Model simulations based on an initial activation by HGF and subsequent EGF-R input show that the cells remain responsive for approximately 7–8 h, thus sensitizing the system to initiate migration even under adverse environmental conditions. Interestingly, model analysis demonstrates an active modulation of the second input through at least three different gene products, namely the G-protein-coupled receptor 109B (GPR109B), DHRS9 and ERRFI-1. GPR109B is able to regulate cAMP levels and, through that PKA activity (Tunaru et al, 2003), co-regulation DHRS9 and the adenomatous polyposis of the colon gene in colon carcinomas (Jette et al, 2004). An in silico knockdown of dhrs9 increases ptgs2 expression (Figure 5C) and therefore lowers the threshold for initiation of migration.
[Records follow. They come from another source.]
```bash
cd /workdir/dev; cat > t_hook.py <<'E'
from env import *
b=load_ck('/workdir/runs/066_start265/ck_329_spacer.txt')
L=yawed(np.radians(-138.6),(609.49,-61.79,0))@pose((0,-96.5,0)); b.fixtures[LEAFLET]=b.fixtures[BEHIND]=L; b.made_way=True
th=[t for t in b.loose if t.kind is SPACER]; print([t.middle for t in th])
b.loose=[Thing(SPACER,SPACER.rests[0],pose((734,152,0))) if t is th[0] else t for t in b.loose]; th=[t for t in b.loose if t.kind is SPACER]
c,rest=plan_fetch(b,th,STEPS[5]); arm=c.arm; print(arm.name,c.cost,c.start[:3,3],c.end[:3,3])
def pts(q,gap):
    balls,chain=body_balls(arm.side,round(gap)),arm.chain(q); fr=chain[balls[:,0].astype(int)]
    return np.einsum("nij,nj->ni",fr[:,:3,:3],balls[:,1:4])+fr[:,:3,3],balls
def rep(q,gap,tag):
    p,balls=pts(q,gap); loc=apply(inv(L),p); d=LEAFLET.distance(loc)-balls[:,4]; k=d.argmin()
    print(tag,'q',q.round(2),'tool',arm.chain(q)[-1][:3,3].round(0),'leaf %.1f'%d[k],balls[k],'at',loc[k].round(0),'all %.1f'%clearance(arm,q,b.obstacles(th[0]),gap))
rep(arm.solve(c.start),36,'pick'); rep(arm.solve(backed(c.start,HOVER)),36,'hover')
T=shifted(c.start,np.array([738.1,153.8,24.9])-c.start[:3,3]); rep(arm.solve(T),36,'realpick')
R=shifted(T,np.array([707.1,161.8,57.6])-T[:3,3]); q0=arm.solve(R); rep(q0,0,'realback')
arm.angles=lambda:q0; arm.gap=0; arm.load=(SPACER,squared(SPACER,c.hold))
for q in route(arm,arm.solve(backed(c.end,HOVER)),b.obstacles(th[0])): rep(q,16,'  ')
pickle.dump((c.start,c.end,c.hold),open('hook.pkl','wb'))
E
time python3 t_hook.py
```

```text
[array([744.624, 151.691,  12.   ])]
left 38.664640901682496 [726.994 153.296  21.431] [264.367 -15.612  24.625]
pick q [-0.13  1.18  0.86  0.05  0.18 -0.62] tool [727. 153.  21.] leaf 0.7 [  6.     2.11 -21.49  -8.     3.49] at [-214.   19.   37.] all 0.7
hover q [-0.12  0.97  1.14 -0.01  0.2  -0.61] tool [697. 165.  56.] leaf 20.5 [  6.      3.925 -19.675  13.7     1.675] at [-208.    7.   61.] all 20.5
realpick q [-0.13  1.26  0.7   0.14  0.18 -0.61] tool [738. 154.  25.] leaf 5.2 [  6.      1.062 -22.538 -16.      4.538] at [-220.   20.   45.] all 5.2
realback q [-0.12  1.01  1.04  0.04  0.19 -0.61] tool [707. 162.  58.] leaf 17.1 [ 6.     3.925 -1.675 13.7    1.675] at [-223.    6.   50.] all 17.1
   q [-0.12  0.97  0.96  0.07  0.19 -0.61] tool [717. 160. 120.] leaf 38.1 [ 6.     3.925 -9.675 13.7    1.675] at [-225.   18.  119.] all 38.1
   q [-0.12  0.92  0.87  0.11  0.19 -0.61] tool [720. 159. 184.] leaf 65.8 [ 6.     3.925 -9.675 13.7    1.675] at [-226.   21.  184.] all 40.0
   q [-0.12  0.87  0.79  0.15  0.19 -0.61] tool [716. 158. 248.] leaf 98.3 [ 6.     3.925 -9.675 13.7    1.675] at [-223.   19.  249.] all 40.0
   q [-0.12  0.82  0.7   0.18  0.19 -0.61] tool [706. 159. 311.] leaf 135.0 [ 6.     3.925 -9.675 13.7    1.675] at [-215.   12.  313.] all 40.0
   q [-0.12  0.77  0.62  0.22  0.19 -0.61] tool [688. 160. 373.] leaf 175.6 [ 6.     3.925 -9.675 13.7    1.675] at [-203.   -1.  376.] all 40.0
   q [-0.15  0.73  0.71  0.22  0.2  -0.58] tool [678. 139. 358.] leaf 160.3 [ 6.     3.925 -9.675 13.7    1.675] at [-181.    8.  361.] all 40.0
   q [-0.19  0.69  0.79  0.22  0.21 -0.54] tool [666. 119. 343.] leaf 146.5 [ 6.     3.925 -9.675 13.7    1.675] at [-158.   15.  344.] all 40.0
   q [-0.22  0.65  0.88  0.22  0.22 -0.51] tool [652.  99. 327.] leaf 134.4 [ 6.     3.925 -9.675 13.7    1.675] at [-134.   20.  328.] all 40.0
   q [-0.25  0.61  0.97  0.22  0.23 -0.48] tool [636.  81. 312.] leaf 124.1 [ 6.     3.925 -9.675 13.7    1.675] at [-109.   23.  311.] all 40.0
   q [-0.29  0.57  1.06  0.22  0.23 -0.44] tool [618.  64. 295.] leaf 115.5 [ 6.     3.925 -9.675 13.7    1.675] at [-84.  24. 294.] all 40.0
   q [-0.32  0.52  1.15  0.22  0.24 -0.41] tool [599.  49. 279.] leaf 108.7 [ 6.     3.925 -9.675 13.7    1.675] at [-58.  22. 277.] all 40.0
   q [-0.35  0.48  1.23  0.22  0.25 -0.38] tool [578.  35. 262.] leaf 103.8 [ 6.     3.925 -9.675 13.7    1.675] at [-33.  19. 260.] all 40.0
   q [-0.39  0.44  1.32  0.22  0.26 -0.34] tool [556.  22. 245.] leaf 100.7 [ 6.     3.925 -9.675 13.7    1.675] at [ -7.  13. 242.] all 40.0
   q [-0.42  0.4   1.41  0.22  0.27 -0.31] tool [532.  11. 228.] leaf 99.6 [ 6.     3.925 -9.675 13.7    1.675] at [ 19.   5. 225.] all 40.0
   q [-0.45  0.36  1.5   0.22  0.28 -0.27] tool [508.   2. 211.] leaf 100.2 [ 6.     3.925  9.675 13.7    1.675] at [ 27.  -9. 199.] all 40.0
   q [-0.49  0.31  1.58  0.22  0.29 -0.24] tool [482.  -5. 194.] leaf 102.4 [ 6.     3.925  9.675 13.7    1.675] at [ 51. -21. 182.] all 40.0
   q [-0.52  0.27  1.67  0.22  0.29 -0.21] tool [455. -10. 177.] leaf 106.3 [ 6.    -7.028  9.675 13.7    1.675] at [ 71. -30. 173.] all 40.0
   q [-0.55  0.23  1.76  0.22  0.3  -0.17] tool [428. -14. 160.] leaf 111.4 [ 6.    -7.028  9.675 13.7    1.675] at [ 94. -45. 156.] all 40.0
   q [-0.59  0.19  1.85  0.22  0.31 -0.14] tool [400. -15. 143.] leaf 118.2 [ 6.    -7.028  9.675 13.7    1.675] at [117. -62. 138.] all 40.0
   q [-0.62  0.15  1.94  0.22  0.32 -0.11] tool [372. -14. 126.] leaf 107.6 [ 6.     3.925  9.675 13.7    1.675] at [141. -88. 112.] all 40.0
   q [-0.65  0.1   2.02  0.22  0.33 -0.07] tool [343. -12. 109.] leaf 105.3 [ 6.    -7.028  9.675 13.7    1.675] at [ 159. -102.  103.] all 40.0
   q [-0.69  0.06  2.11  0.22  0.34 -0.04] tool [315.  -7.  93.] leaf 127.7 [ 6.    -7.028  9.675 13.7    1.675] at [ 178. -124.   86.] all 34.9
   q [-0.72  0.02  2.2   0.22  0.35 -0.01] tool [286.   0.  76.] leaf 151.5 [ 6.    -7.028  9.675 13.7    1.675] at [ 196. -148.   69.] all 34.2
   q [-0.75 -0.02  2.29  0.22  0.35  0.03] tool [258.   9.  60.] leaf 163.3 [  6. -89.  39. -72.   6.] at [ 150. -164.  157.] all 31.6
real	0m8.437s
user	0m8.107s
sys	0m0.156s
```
This is in line with the biological observation that prostaglandin, which is synthesized by ptgs2, synergistically enhances tyrosine kinase-dependent signaling in colon cancer cells (Shao et al, 2004), and thus regulates cell motility by modulating EGF-R activity (Banu et al, 2007). The dominant roles of the PKA pathway and PTGS-2 activity with respect to migration are generally accepted in a variety of cell types and tissues (Howe, 2004; Rüegg et al, 2004; Liao et al, 2007). Our results suggest that strongly and persistently upregulated genes, such as akap12 or ptgs2, regulate and determine the global dynamics of the system and the simulated expression levels are indeed suitable indicators of a cellular migration state.

Because the initial Met and the following EGF-R signals converge on the MAPK pathway, there must be features specific for each trigger, which might stem from dynamic regulation dependent on the history of a cell. In fact, it was shown that temporal information encoding can be realized for MAPK signaling via negative feedback regulation (Amit et al, 2007), and that ligand specificity can be achieved through mutual inhibition of distinct compounds in the same pathway (McClean et al, 2007). Comparing the gene expression profiles from this study with those obtained from EGF-only-induced migration of a breast cancer cell line (Amit et al, 2007), one finds similar kinetics for the genes critically involved in the decision toward migration. However, the kinetics of some responding genes differ in the first 3–4 h after stimulation. These alterations are especially prominent for genes modulating MAPK activity (DUSPs) as well as for DHRS9 and GPR109B, which were postulated to modulate EGF-R signaling intensity. Interestingly, although the initial conditions of each epithelial cell type (MCF10A and primary human keratinocytes) are different, they eventually converge to the same gene expression dynamics over time.

A variety of cell types and tissues are known to express secreted soluble factors or cytokines and their respective receptors. Still, a single factor is generally not sufficient to induce a complex cellular response such as migration. Cells typically integrate a variety of internal signals together with environmental stimuli to compute a cellular decision. This mechanism prevents unwanted migration at the wrong time and place. Indeed, neither the transient HGF nor the constant EGF-R input alone can induce or sustain a lasting system response in the model simulation (Figures 4A and 6A). During wound healing, the cellular migration is restricted to the wound edge closely followed by a zone of enhanced proliferation. However, the balance between the proliferative and migratory zones is modulated dynamically depending on the wound type, bacterial infiltration or the inflammatory response (Martin, 1997; Stramer and Martin, 2005; Eming et al, 2007). Therefore, it is critical for a cell to integrate such diverse situations into the decision to migrate, even under circumstances when both HGF and EGF are present. Our data suggest that this kind of context is mediated through the PKA pathway activity (Figure 6), onto which many receptors for paracrine signaling converge. Interestingly, the irregularly shaped migration front induced by decreased PKA activity (see Supplementary Figure 7) is reminiscent of the surface structure of a growing carcinoma. Importantly, it is not the activity of a single factor alone, but a sequence of time-ordered events with respect to HGF stimulation that determines the functional role of PKA signaling to prevent, enhance, decrease or stop migration. It should be noted that the involvement of the main signaling pathways (namely MAPK and PKA pathways) is in agreement with diverse published literature for different epithelial cell types, even if they were not always explicitly shown for keratinocytes. Our contribution to an enhanced understanding of migration is that we unraveled the dynamic interplay of genes mediating the time-dependent order of their activities.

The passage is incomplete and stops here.